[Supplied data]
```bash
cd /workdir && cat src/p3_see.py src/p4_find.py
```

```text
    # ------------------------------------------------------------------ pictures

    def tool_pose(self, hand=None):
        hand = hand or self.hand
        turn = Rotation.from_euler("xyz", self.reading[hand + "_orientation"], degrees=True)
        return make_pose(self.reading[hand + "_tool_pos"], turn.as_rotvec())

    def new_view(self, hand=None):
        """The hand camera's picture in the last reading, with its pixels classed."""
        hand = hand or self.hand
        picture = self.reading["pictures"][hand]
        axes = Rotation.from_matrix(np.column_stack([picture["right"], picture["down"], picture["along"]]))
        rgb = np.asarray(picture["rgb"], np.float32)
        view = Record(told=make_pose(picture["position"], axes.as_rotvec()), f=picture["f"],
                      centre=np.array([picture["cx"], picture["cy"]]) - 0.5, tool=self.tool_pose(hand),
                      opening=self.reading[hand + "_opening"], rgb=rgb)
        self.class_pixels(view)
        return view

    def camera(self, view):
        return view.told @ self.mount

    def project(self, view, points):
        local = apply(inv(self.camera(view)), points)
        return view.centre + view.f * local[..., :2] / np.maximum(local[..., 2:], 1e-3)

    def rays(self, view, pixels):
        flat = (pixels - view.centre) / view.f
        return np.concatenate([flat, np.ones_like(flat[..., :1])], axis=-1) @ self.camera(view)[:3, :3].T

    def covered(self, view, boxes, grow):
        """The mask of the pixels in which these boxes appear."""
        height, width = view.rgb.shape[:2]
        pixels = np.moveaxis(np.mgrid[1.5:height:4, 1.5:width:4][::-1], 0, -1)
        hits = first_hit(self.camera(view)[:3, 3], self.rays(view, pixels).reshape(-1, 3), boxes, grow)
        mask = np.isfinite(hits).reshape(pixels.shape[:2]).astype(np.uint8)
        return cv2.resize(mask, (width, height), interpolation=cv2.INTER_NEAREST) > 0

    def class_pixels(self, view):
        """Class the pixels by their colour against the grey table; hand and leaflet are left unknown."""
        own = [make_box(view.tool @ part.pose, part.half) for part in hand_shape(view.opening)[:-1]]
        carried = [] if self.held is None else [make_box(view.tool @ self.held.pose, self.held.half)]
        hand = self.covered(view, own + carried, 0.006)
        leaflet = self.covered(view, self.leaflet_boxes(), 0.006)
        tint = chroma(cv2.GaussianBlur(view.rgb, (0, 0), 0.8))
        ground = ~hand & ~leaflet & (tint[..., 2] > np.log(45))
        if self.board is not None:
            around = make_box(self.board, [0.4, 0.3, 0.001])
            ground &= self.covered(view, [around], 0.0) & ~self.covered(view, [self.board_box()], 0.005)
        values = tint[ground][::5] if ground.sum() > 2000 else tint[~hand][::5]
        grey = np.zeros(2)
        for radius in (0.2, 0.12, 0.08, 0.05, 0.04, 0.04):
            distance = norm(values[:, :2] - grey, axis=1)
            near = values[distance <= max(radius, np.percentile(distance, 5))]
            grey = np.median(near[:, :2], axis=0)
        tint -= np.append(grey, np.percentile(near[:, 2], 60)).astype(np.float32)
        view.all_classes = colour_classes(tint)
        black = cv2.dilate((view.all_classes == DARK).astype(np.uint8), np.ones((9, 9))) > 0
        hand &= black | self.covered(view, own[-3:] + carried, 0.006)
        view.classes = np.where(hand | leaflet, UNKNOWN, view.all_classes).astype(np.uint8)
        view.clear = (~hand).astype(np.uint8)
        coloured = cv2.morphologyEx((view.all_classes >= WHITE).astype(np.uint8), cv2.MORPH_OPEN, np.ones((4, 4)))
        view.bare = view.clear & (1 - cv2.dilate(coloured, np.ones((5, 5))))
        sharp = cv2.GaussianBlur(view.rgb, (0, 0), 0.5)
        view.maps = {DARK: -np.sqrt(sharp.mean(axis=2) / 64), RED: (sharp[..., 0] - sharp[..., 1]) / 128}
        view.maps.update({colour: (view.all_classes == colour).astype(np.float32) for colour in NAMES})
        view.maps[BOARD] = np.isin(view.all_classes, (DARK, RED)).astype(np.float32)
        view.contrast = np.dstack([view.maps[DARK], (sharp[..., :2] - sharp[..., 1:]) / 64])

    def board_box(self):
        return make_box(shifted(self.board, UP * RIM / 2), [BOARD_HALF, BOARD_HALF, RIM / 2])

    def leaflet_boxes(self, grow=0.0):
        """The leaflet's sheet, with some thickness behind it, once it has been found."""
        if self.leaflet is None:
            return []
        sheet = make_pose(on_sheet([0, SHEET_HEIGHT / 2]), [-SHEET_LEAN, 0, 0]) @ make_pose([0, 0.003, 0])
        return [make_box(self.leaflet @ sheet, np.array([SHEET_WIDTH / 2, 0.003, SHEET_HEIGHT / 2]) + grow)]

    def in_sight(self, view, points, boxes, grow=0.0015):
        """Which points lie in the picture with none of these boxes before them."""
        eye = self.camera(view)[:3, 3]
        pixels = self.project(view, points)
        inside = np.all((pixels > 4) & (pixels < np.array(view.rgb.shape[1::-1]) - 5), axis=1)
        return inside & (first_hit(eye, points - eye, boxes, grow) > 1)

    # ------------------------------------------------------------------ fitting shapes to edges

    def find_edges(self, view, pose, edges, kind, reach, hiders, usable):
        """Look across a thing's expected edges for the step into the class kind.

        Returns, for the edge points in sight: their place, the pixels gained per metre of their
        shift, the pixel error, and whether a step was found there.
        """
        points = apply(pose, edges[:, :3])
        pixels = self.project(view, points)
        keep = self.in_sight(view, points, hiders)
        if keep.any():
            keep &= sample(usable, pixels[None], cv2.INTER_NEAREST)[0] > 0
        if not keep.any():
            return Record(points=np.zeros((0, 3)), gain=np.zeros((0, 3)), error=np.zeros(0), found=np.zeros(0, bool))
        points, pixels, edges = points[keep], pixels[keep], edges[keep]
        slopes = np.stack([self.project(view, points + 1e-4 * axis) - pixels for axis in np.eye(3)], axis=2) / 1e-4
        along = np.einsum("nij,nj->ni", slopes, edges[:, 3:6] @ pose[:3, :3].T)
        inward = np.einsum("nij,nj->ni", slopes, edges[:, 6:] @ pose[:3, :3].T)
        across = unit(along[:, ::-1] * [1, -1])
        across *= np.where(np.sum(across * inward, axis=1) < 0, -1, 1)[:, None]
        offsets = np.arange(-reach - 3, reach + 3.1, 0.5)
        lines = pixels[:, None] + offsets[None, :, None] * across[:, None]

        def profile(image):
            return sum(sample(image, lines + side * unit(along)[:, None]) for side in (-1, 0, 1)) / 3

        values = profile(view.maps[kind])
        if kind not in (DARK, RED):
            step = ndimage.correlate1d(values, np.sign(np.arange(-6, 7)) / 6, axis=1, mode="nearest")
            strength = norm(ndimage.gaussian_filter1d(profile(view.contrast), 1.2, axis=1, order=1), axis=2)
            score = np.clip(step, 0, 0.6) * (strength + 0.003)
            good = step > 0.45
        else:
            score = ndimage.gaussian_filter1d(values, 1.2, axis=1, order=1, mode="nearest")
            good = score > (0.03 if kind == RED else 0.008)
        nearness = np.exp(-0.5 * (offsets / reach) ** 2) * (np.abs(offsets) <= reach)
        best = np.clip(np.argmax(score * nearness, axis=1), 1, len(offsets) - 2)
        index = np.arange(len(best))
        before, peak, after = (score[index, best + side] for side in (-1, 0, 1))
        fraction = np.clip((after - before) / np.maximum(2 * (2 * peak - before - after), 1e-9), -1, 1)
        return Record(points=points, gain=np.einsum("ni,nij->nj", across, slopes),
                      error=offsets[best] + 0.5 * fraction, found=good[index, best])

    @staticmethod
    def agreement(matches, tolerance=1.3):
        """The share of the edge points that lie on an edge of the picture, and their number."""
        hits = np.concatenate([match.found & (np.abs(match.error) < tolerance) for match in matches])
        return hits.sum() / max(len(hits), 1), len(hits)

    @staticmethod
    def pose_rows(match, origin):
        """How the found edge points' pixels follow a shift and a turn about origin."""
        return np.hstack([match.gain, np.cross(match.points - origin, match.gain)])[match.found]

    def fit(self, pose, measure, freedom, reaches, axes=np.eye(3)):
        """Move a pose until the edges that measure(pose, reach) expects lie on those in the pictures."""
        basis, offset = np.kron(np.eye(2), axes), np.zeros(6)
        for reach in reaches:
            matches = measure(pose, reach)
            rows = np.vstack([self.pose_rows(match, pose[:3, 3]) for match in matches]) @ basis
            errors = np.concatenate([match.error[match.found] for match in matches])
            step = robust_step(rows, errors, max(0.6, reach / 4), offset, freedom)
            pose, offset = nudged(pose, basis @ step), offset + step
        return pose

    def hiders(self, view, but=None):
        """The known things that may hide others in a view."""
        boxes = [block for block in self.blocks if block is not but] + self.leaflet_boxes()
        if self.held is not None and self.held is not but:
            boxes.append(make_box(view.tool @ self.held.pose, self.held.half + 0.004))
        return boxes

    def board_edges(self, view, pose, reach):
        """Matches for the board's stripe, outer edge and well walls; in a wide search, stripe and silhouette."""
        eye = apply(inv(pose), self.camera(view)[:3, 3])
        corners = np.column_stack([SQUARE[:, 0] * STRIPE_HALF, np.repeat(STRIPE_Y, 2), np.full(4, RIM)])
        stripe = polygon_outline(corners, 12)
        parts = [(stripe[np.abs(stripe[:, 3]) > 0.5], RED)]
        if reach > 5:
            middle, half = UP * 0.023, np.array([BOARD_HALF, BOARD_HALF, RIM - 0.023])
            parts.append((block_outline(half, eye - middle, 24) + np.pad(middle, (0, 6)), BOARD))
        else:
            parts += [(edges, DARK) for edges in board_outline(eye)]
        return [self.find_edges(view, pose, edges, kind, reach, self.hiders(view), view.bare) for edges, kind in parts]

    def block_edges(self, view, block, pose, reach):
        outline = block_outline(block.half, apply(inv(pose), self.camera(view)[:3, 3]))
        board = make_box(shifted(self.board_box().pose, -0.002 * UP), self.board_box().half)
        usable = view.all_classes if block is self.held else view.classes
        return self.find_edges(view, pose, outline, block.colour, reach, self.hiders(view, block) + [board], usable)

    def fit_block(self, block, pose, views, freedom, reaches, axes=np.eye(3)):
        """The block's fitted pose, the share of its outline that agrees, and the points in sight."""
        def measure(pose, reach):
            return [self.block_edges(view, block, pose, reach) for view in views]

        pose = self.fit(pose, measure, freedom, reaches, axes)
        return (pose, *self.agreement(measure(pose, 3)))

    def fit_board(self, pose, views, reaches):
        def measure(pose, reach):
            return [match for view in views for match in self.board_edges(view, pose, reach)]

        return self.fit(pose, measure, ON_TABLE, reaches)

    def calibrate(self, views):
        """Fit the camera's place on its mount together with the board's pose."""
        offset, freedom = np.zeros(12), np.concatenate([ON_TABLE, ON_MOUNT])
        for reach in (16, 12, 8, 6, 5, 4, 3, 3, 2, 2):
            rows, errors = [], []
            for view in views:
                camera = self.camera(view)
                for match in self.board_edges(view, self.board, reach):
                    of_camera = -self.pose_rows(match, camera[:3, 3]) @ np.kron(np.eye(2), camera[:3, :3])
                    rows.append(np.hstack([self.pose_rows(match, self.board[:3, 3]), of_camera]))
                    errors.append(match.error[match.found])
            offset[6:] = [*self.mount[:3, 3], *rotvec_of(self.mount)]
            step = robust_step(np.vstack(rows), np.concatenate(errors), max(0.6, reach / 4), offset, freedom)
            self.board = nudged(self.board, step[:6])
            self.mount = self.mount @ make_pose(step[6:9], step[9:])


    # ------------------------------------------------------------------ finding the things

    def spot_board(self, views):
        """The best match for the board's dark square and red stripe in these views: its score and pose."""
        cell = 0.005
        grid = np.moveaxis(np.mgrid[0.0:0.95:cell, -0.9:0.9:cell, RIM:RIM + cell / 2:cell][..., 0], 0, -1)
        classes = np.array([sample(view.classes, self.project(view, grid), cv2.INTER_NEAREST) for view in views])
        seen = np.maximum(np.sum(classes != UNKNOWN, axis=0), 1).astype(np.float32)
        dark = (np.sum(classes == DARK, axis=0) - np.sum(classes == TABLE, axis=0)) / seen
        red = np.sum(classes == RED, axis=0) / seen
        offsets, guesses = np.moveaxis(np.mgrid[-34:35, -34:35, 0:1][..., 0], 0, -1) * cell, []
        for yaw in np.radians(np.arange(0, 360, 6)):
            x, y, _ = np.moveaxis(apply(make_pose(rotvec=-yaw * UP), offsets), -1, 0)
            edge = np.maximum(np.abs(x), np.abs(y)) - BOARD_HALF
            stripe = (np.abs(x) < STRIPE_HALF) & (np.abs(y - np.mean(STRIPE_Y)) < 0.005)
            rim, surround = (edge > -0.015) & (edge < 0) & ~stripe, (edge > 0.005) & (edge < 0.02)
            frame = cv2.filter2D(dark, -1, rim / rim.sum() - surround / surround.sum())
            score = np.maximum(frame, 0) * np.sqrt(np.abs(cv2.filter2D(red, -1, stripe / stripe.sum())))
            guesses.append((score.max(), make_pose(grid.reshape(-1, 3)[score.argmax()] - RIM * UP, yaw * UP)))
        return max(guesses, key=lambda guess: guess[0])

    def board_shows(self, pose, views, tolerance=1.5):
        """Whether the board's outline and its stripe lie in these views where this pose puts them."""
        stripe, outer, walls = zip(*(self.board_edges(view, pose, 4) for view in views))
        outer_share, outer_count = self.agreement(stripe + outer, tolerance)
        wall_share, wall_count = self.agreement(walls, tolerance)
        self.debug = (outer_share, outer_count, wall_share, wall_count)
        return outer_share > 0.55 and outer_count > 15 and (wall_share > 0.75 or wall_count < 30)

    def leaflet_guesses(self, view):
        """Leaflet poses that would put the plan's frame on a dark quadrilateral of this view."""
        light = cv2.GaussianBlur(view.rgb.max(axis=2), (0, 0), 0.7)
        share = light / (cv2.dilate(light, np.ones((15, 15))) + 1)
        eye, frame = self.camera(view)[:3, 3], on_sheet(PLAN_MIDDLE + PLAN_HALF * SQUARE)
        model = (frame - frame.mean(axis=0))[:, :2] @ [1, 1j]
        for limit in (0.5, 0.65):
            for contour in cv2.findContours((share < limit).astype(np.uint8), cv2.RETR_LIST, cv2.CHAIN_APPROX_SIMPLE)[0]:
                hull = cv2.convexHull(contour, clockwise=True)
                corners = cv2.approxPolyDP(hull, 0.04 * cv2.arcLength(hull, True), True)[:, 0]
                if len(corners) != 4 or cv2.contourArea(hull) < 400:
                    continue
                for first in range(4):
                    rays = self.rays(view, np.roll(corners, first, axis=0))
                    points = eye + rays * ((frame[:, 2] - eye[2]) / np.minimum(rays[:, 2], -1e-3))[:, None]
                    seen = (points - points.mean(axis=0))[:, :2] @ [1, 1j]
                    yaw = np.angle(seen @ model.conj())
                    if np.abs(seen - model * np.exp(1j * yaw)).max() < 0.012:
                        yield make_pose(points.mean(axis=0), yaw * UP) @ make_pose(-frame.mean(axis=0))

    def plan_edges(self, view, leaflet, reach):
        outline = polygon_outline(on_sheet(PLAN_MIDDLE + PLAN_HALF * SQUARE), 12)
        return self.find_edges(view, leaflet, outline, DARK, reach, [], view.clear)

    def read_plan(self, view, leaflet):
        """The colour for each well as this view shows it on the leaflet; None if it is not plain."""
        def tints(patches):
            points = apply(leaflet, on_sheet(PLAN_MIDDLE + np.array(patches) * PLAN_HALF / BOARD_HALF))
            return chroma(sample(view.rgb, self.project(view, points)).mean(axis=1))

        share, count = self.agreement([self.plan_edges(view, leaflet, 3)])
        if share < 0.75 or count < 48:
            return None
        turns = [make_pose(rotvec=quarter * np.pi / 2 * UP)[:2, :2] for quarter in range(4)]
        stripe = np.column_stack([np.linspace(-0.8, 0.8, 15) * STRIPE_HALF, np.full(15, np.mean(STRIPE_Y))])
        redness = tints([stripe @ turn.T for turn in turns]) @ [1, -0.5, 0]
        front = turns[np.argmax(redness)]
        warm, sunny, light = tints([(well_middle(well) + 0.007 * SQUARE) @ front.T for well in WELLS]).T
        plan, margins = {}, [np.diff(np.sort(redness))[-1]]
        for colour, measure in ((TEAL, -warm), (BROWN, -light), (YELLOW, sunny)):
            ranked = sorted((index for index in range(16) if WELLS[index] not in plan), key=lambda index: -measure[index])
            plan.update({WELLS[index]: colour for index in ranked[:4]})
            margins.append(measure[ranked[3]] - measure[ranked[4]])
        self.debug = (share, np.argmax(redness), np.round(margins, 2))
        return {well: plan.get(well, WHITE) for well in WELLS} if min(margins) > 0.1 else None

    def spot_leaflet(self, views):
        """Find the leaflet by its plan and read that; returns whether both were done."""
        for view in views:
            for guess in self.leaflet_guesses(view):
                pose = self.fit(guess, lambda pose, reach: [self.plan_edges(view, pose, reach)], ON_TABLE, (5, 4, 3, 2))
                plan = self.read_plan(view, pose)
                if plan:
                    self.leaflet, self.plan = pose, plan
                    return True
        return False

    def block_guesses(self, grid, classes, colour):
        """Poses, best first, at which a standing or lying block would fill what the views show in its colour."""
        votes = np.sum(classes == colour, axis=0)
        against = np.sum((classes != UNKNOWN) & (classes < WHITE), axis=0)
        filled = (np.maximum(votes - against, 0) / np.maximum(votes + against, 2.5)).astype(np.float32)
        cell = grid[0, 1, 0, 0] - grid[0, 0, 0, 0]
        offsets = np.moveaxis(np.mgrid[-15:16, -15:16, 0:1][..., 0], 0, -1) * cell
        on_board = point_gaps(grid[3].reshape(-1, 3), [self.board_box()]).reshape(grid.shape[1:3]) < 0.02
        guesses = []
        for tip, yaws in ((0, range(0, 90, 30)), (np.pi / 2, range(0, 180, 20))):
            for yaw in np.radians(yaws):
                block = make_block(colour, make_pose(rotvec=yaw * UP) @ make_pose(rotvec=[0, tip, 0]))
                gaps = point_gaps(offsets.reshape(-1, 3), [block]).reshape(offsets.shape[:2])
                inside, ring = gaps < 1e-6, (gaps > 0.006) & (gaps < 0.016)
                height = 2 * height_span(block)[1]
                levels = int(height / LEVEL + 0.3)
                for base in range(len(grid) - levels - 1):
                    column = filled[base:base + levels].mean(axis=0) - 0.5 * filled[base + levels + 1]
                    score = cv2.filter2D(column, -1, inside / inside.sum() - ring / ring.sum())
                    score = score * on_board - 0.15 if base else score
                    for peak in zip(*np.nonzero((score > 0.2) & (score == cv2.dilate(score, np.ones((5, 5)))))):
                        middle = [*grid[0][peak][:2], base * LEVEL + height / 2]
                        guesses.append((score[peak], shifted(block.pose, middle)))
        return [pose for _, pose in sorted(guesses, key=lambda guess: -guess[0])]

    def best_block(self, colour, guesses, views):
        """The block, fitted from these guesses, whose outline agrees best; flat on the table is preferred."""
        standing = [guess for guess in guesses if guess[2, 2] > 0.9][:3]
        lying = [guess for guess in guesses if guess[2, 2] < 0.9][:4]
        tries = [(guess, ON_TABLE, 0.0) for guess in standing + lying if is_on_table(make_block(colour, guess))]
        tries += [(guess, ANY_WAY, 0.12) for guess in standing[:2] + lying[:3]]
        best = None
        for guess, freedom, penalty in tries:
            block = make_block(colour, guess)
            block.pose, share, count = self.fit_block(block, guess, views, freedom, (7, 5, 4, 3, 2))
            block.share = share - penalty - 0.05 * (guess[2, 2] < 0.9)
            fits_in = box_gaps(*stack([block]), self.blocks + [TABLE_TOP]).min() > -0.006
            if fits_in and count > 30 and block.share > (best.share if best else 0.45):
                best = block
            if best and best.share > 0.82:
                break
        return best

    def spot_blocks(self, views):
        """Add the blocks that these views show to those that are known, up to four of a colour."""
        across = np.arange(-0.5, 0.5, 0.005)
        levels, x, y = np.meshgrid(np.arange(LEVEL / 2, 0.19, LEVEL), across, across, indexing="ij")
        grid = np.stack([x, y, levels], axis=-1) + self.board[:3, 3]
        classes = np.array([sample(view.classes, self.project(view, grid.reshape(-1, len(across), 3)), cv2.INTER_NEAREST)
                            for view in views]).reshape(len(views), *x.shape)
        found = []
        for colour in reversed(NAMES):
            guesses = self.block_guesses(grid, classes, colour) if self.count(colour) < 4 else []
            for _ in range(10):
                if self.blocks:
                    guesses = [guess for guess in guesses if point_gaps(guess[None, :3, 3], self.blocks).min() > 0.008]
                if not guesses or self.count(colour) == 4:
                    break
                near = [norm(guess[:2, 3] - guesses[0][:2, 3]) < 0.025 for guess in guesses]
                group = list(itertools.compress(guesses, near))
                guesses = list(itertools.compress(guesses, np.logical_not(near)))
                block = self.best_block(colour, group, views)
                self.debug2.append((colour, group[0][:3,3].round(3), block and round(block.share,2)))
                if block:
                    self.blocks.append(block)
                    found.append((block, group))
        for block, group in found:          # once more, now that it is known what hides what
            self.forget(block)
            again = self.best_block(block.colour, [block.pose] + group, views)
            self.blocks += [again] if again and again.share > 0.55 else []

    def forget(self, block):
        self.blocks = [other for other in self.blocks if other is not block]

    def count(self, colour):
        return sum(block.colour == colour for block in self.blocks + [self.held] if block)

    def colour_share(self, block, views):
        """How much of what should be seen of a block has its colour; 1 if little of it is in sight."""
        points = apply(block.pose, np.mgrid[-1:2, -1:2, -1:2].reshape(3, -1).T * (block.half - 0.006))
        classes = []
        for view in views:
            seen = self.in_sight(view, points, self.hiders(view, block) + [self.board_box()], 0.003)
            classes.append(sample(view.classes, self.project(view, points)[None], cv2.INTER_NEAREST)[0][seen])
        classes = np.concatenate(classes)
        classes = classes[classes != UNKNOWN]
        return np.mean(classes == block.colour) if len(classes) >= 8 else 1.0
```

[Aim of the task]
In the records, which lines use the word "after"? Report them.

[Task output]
        before, peak, after = (score[index, best + side] for side in (-1, 0, 1))
        fraction = np.clip((after - before) / np.maximum(2 * (2 * peak - before - after), 1e-9), -1, 1)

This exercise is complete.